Turkmenistan’s Strange Dictator: Saparmurat Niyazov
I’ve not been to Turkmenistan and I’ve never met anyone who has been there, but it sounds pretty bonkers. It’s the richest nation in Central Asia despite being about 80% desert, thanks to some pretty major oil reserves. They were a nomadic people for most of their history, and are famous for their excellent carpets, they even have a bit of carpet on their flag.
Saparmurat Niyazov, Turkmenistan’s leader from 1990 until he died in 2006, set up an incredibly strange and overbearing cult of personality during his reign. Some of the laws he introduced sound like a joke, but unfortunately for the Turkmen it was very real.
The Turkmenistan media referred to him as “His Excellency Saparmurat Türkmenbaşy, President of Turkmenistan and Chairman of the Cabinet of Ministers” which is a bit over indulgent. He just called himself Türkmenbaşy, meaning Leader of Turkmen.
He was a very rich man and had a strangle hold on the country and it’s oil, exercising his power in a banal and whimsical fashion. He was in charge whilst the communist tendrils of Russia shriveled away; he promised democracy but all he actually seemed to do was flood the entire nation with his name and image. He named the town of Krasnovodsk after himself – Turkmenbashi, but it didn’t stop there, naming schools, airports and even a meteorite after himself and members of his family. Even the calendar wasn’t spared, September was renamed Ruhnama after the book he had finished writing in the month of September. The month of April and the word “bread” became Gurbansoltan Eje, the name of his mother.

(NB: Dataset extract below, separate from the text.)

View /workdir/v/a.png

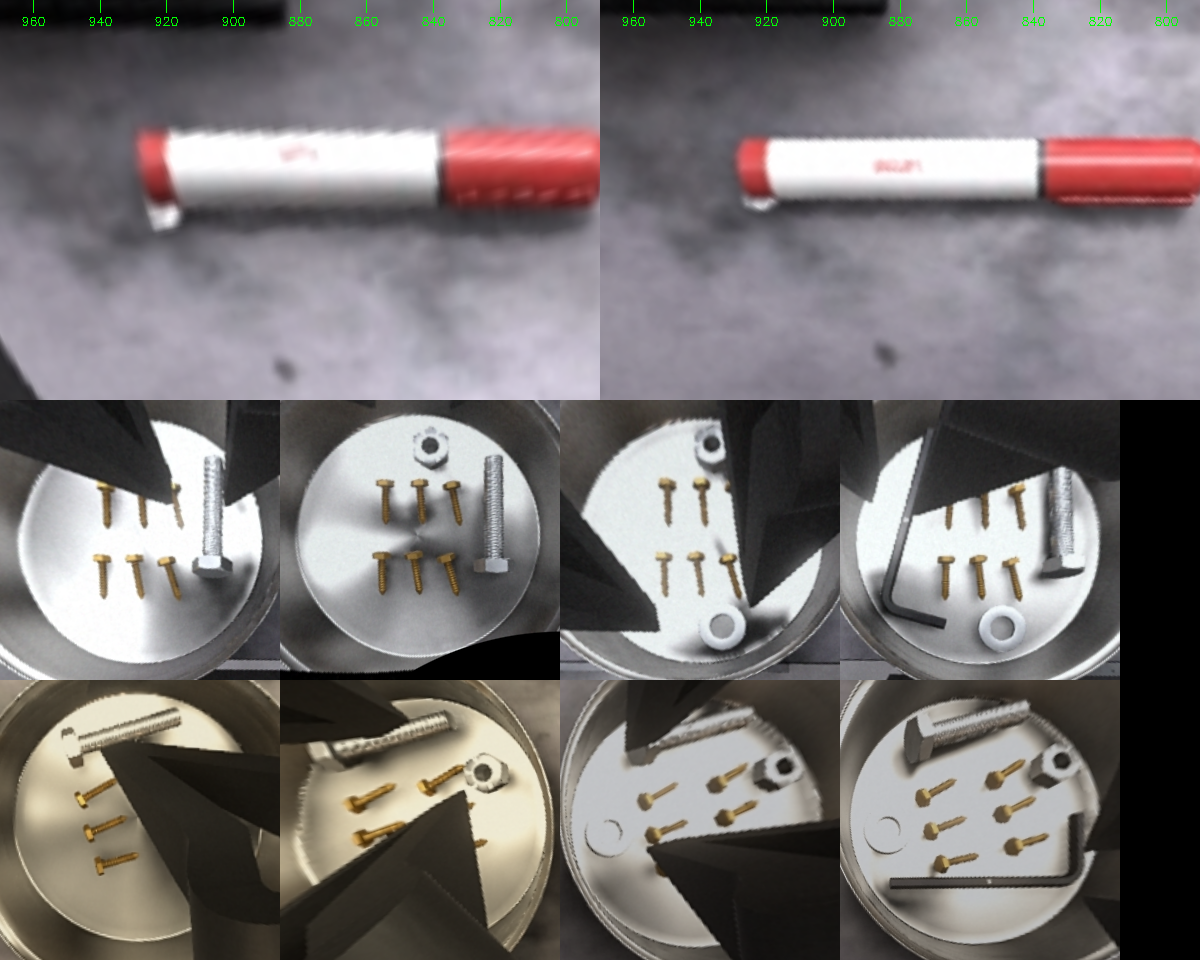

He banned internet usage for anything other than state business and in 2000 closed all internet cafes. In March 2004, 15,000 public health workers were dismissed including nurses, midwives, school health visitors and orderlies. In February 2005 all hospitals outside Aşgabat (the capital) were ordered to shut, with the reasoning that the sick should come to the capital for treatment. That is just plain mental.
He also shut all libraries in the country other than those in the capital. He decided that the only books people needed to read were the Koran and his book, Ruhnama. If you like, you can read the whole book online here.
In 2006 he cancelled or slashed most pensions and ordered any pensions that had been paid for the previous two years be paid taken back! Of course this caused deaths in the elderly population, but The Ministry of Foreign Affairs complained that Western media were making it up and blowing things out of proportion.
His madness didn’t stop there: Niyazov banned the use of lip syncing at public concerts in 2005 along with sound recordings at “musical performances on state holidays, in broadcasts by Turkmen television channels, at all cultural events organized by the state… in places of mass assembly and at weddings and celebrations organized by the public”. Why? His thinking was that recorded music hindered the development of musical arts. Quite baffling.
Niyazov also banished dogs from the capital because of their smell and ordered an ice rink to be built so that people from the desert could learn to ice skate. He had heart surgery in 1997 so had to quit smoking, so he banned smoking in all public places and all public employees had to quit too. So these days it is only inside restaurants and bars where you can spark up.
He outlawed opera, ballet, and the circus in 2001 for being “decidedly unturkmen-like” and in 2004 outlawed men having long hair or beards. He abolished the use of makeup by news readers as he said he was finding it difficult to tell apart the males and females and discouraged gold teeth saying that you should strengthen your teeth by chewing on bones like dogs do so that they don’t fall out.
Here’s the quote: “I watched young dogs when I was young. They were given bones to gnaw to strengthen their teeth. Those of you whose teeth have fallen out did not chew on bones. This is my advice…”
He had a suprise heart attack in 2005 and died. His successor Gurbanguly Berdimuhamedow is slowly dismantling some of his more wacky decrees whilst installing his very own, slightly more covert, cult of personality. The drama continues.